MRiPT requires the operation of a PT system and an MR scanner in the presence of an electromagnetically contaminated environment produced by their respective electromagnetic fields. Both systems generate static and dynamic magnetic fields as well as RF waves, whose interference might degrade the image quality as well as the beam quality. Their characteristics are identified and discussed in the following.

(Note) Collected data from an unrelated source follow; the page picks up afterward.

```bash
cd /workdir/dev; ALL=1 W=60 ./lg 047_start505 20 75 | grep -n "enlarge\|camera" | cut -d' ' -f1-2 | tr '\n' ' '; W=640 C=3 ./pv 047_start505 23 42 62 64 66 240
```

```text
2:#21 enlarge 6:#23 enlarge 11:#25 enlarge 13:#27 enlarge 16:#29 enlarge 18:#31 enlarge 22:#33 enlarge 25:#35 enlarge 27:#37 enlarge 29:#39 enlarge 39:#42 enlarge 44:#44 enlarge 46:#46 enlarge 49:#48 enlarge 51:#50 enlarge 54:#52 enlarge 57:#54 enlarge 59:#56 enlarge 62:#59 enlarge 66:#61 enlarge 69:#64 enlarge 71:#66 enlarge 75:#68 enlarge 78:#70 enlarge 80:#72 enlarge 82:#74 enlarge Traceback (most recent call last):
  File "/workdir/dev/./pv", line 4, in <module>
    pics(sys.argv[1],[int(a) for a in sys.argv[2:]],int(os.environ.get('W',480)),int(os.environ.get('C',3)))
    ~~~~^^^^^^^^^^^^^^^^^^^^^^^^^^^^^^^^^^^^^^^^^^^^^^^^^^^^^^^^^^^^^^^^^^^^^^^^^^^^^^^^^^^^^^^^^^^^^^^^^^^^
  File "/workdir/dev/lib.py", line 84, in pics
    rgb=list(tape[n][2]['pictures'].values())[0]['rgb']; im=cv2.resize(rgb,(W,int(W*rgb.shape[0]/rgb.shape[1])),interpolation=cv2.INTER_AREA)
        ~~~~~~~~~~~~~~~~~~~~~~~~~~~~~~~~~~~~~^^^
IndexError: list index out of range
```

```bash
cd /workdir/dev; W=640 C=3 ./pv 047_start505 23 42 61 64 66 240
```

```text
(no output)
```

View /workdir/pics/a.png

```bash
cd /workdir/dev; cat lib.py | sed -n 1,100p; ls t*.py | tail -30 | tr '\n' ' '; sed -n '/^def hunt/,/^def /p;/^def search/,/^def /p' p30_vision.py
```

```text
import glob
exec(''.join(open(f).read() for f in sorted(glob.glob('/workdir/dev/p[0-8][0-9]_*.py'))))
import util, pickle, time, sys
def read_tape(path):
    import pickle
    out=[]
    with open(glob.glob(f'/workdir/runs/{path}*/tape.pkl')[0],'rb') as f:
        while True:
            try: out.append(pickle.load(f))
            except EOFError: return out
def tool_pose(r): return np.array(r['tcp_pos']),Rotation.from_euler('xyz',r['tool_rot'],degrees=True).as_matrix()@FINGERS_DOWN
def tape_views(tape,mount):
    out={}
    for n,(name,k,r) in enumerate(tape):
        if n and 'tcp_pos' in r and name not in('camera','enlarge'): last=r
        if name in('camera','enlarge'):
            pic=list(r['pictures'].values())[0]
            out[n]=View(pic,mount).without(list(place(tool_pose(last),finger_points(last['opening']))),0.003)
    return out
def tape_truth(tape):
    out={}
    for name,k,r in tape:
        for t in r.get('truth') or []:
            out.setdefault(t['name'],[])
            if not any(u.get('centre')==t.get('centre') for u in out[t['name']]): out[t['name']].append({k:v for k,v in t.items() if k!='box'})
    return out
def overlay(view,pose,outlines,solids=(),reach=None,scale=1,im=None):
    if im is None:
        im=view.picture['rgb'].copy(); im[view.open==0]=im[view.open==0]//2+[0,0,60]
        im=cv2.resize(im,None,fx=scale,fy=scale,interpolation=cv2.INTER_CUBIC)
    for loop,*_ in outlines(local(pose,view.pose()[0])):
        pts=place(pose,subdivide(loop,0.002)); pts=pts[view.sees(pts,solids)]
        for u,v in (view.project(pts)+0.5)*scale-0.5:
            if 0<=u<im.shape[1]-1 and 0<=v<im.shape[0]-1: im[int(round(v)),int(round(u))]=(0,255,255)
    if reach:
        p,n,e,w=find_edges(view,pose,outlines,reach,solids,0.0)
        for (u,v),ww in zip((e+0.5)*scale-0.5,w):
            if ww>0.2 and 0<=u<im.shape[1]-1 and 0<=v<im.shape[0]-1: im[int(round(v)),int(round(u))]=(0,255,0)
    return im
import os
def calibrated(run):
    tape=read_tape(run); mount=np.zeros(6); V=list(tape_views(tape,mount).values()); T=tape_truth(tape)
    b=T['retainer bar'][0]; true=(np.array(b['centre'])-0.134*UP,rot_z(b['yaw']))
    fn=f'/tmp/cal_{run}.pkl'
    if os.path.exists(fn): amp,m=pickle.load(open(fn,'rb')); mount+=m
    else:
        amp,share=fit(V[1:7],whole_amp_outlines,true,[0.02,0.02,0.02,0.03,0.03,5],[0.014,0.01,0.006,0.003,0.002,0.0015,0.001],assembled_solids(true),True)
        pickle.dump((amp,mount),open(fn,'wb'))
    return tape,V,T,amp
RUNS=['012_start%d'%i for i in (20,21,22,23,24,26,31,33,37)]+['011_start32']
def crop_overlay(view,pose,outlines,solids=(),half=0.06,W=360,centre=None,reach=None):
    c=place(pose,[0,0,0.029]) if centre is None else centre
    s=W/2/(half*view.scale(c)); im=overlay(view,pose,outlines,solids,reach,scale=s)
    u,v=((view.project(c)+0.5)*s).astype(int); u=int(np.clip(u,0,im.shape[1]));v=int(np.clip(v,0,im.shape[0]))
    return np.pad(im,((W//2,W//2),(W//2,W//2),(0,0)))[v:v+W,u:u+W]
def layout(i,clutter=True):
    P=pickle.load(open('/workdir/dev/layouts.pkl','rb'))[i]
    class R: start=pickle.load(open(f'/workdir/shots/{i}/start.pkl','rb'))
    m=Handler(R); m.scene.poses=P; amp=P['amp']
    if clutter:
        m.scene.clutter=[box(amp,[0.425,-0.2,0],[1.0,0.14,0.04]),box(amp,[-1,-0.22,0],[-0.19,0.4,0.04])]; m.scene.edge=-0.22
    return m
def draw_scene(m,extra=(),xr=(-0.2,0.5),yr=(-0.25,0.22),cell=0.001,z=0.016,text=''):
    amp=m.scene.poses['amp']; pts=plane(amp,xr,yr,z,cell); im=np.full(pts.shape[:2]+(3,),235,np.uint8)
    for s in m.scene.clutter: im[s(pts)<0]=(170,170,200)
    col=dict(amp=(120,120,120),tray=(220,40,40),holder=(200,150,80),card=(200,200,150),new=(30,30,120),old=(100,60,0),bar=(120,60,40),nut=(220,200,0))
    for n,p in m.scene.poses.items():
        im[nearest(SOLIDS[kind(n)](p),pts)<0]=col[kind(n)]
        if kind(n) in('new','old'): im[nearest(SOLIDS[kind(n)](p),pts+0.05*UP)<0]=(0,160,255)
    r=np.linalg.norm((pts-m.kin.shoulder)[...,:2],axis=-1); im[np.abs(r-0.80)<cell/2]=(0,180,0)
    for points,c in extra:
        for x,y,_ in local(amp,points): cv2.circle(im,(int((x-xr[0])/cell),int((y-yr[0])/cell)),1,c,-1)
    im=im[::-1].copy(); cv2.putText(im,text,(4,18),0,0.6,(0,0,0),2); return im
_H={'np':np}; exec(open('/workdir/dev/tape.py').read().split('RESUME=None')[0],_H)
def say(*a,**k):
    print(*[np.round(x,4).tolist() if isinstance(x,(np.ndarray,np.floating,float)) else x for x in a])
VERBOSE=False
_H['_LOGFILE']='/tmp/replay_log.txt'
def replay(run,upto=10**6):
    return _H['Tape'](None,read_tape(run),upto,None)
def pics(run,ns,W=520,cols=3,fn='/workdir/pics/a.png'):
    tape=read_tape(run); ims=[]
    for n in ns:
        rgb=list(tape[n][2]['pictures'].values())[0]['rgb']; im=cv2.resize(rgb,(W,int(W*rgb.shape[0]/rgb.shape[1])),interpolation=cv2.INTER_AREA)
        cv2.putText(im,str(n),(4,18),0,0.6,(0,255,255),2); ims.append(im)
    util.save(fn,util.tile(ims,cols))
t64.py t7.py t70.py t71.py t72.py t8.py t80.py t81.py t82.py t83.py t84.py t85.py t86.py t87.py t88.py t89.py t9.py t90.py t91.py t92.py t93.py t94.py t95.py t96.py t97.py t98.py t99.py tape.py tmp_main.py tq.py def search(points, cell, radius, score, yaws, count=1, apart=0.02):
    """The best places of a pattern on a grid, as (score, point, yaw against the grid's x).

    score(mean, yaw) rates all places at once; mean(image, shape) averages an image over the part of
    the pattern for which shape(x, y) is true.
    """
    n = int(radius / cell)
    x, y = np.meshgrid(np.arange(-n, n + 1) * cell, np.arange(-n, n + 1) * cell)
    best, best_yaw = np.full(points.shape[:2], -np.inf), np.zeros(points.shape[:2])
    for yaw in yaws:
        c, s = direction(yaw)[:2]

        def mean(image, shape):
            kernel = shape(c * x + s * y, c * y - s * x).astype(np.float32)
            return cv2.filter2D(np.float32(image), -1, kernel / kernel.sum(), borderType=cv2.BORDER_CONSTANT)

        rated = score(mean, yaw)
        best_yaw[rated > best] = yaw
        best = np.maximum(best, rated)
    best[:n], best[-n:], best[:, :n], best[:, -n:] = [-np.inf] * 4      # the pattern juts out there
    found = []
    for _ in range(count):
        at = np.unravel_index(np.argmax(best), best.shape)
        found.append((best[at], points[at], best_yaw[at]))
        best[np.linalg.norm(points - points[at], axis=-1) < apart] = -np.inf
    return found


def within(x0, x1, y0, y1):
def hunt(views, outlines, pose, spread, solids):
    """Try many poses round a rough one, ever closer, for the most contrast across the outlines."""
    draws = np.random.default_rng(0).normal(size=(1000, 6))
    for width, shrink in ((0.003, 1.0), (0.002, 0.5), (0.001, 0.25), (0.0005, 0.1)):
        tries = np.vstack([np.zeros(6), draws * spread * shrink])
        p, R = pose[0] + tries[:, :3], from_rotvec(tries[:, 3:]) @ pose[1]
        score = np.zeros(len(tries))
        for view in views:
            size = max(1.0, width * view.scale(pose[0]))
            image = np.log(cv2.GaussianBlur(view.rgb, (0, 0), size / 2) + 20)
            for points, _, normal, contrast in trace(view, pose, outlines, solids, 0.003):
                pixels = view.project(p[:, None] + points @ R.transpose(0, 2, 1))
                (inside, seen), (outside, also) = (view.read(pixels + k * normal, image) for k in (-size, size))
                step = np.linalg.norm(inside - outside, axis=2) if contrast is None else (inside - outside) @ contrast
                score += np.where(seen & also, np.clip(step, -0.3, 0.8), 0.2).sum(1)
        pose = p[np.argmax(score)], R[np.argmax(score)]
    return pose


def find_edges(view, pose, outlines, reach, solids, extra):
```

2.1. Proton therapy system

The proton beam in our PT facility (figure 1(a)) was generated by an isochronous cyclotron (C230, Ion Beam Applications SA, Louvain-la-Neuve, Belgium) having a mass of 210 T. The cyclotron produced two main electromagnetic fields: (1) a static magnetic field ($B_{\rm cyclo} \leqslant {3.09}~{\rm T}$ ) keeping the protons in a spiral trajectory while being accelerated and (2) the radio-frequency (RF) wave of the acceleration voltage ($f_{\rm cyclo}={106}~{\rm MHz}$ ). According to the vendor's specifications the cyclotron had a resistive electromagnet with passive magnetic shielding that produced a magnetic fringe field of 75 μT at a distance of ${8}~{\rm m}$ .

Figure 1.

Figure 1. (a) Schematic floor plan of the proton therapy facility comprising a therapy room with rotating gantry (left) and an experimental room with a horizontal static research beam line (middle). The ${5}$ G (${0.5}~{\rm mT}$ ) lines of the cyclotron, MR scanner and the last beam line magnet are indicated by green circles. The measurement locations of the Hall probe and fluxgate magnetometers are marked by purple and orange crossmarks, respectively. (b) Experimental setup with horizontal static beam line and in-beam MR scanner (front panel of Faraday cage removed).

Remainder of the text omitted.